Он возвел глаза к небесам и театрально вздохнул. В выражении его лица появилось что-то дьявольское, что-то неуловимо порочное.
– Телесные наказания?
– О нет, что вы. Для этого они были слишком интеллигентны.
– В вашем голосе слышится сожаление.
– Потому что теперь, по прошествии многих лет, я смотрю на это несколько иначе.
– Что вы имеете в виду?
– То, что многие из моих поступков действительно заслуживали наказания. И лет до восьми или девяти такая перспектива казалась мне весьма устрашающей, хотя и не могла заставить меня всерьез пересмотреть свое поведение. Я всегда был, как выражалась моя бабка, строптивым мальчишкой.
– Вы этим гордитесь?
– Сейчас уже в меньшей степени, чем тогда.
– Что же заставляло вас опасаться наказания, которое, как вы сами только что признались, так ни разу и не последовало?
– Рассказы приятелей, разумеется. Менее изнеженных и избалованных мальчишек, чем я.
– Слушая их, вы не испытывали возбуждения?
– Сексуального? Подобного тому, какое испытывал старина Руссо? – Он слегка оскалился, на долю секунды вновь сделавшись похожим на голодного волка... или на вервольфа. – Нет. В то время еще нет. Я на полном серьезе побаивался, потому что не знал, как в этом случае следует себя вести: в чем каяться, что обещать, словом, к какой прибегнуть лжи, – ведь в любом случае я не собирался становиться другим. Даже под угрозой самого сурового наказания.

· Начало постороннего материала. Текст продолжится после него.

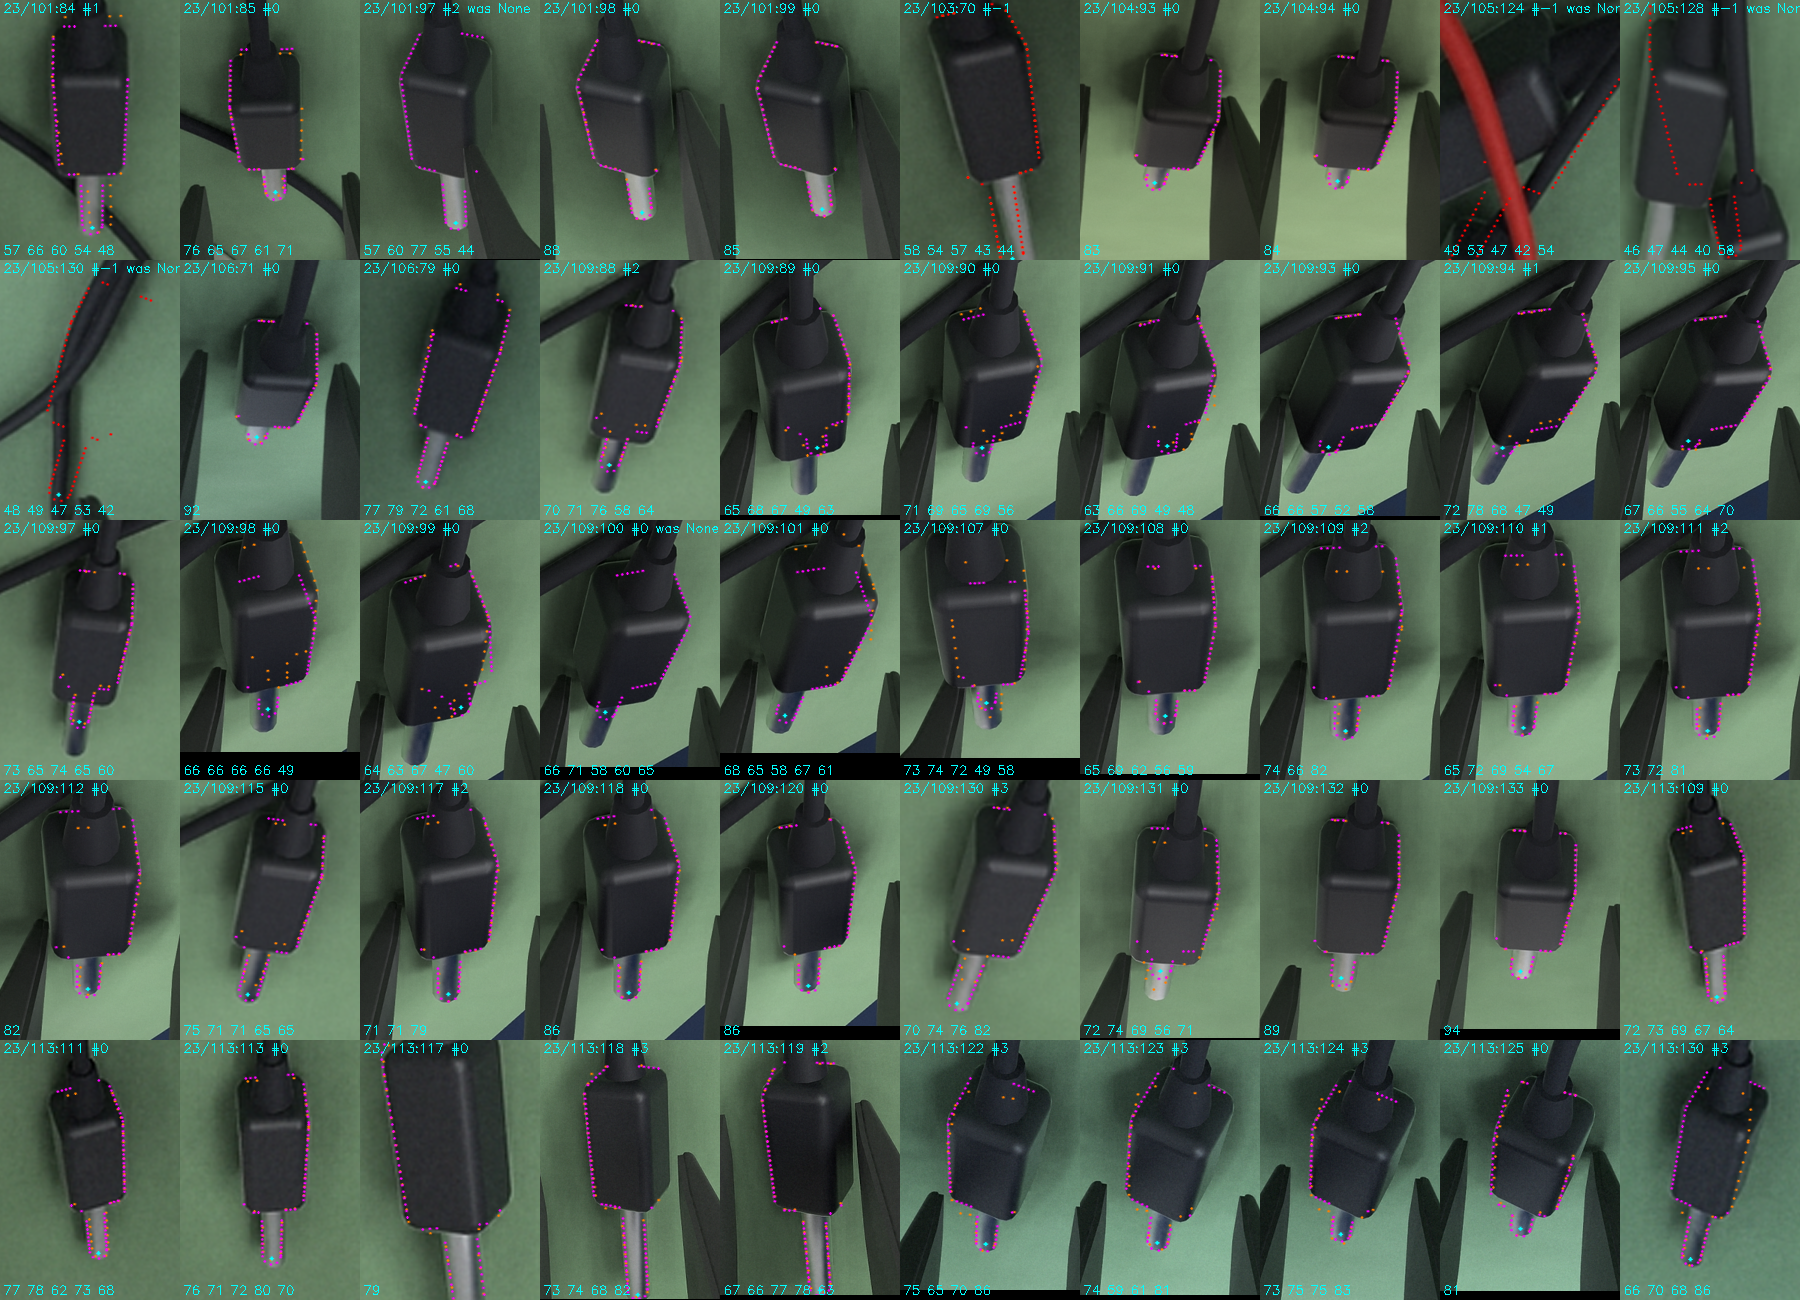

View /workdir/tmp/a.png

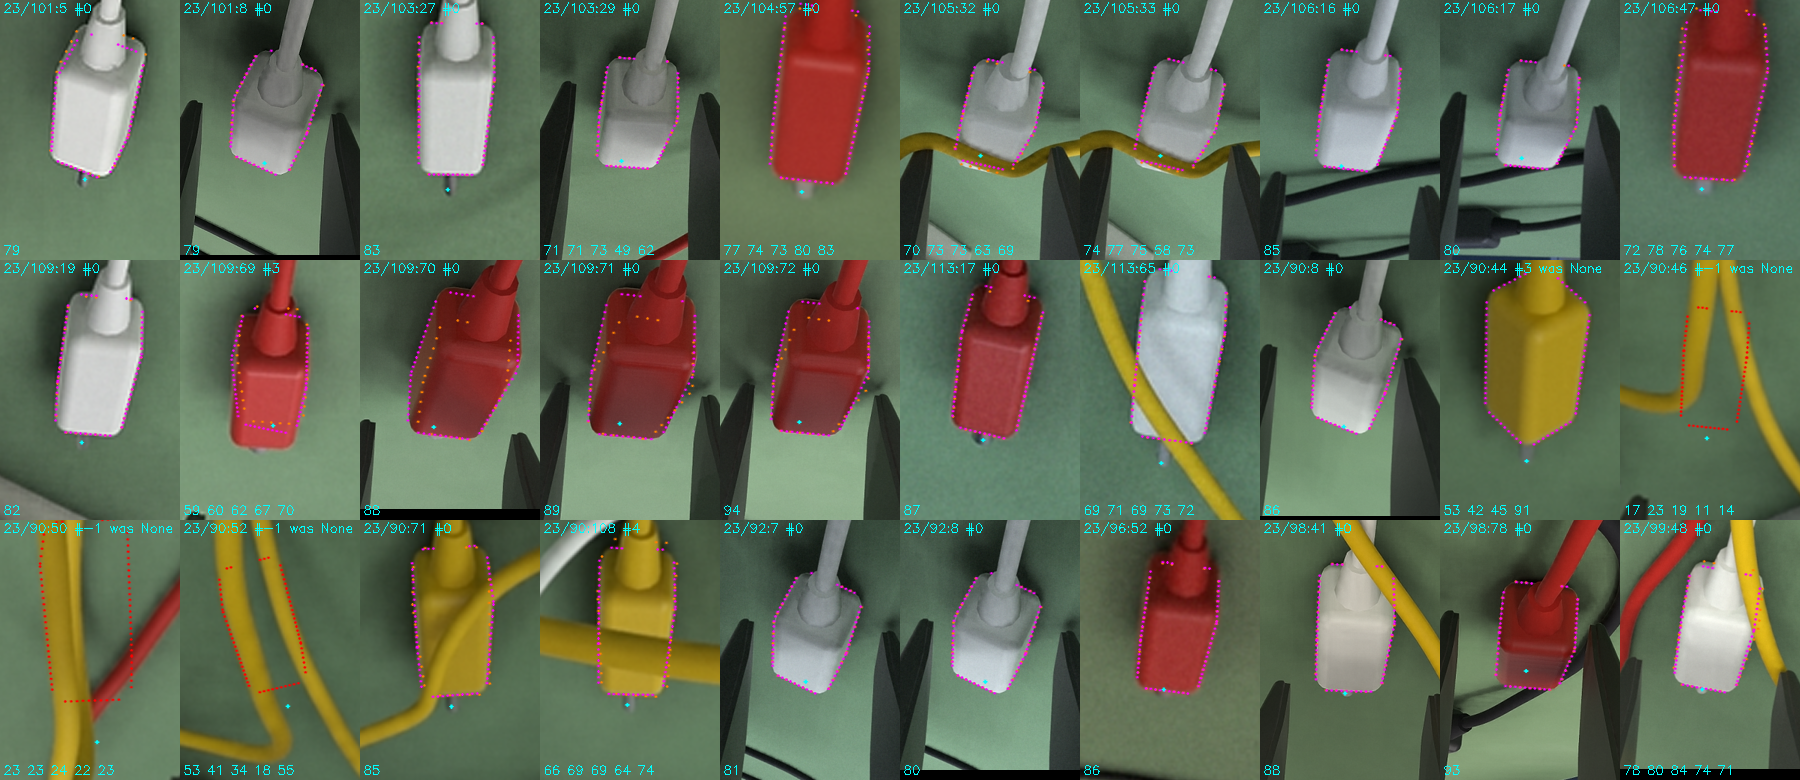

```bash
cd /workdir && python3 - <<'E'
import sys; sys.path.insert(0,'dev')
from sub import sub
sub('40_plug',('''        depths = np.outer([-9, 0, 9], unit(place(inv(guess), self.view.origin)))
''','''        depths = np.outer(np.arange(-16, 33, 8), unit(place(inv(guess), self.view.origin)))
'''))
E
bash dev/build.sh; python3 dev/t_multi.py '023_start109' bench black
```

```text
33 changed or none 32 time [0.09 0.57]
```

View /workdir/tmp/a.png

– Вы много думали об этом?
– Не слишком. Гораздо больше меня интересовали другие вещи: загадка притягательности всех без исключения существ противоположного пола, даже самых вредных и капризных; ночная возня родителей в спальне за стеной... Зачем им вообще такая громадная общая кровать? И почему это им позволено спать вместе, а нам с сестрой нет? Почему, когда Ольге становится страшно после просмотра какого-нибудь телефильма и она в ночной рубашке забирается ко мне в постель, нас тут же с криками разгоняют по местам? «Как не стыдно!» – слышали мы в такие минуты от бабки и от матери. А чего нам следовало стыдиться?
– В семилетнем возрасте вы уже задумывались о таких вещах?
– Конечно. А вы?
– Речь не обо мне, Грэм.
– Прошу прощения. Только не говорите мне про трансфер и тому подобную чепуху. Мне все равно не удастся забыть о том, что я мужчина, а вы женщина. Более того, я готов признаться прямо сейчас, что считаю вас очень интересной женщиной. Надеюсь, вы не расцениваете это как личное оскорбление?
Рита спокойно встретила его взгляд. О, как же это было непросто! Глаза визионера... Тот, кто сказал, что глаза – это зеркало души, никогда не встречал человека с глазами Грэма Мастерса.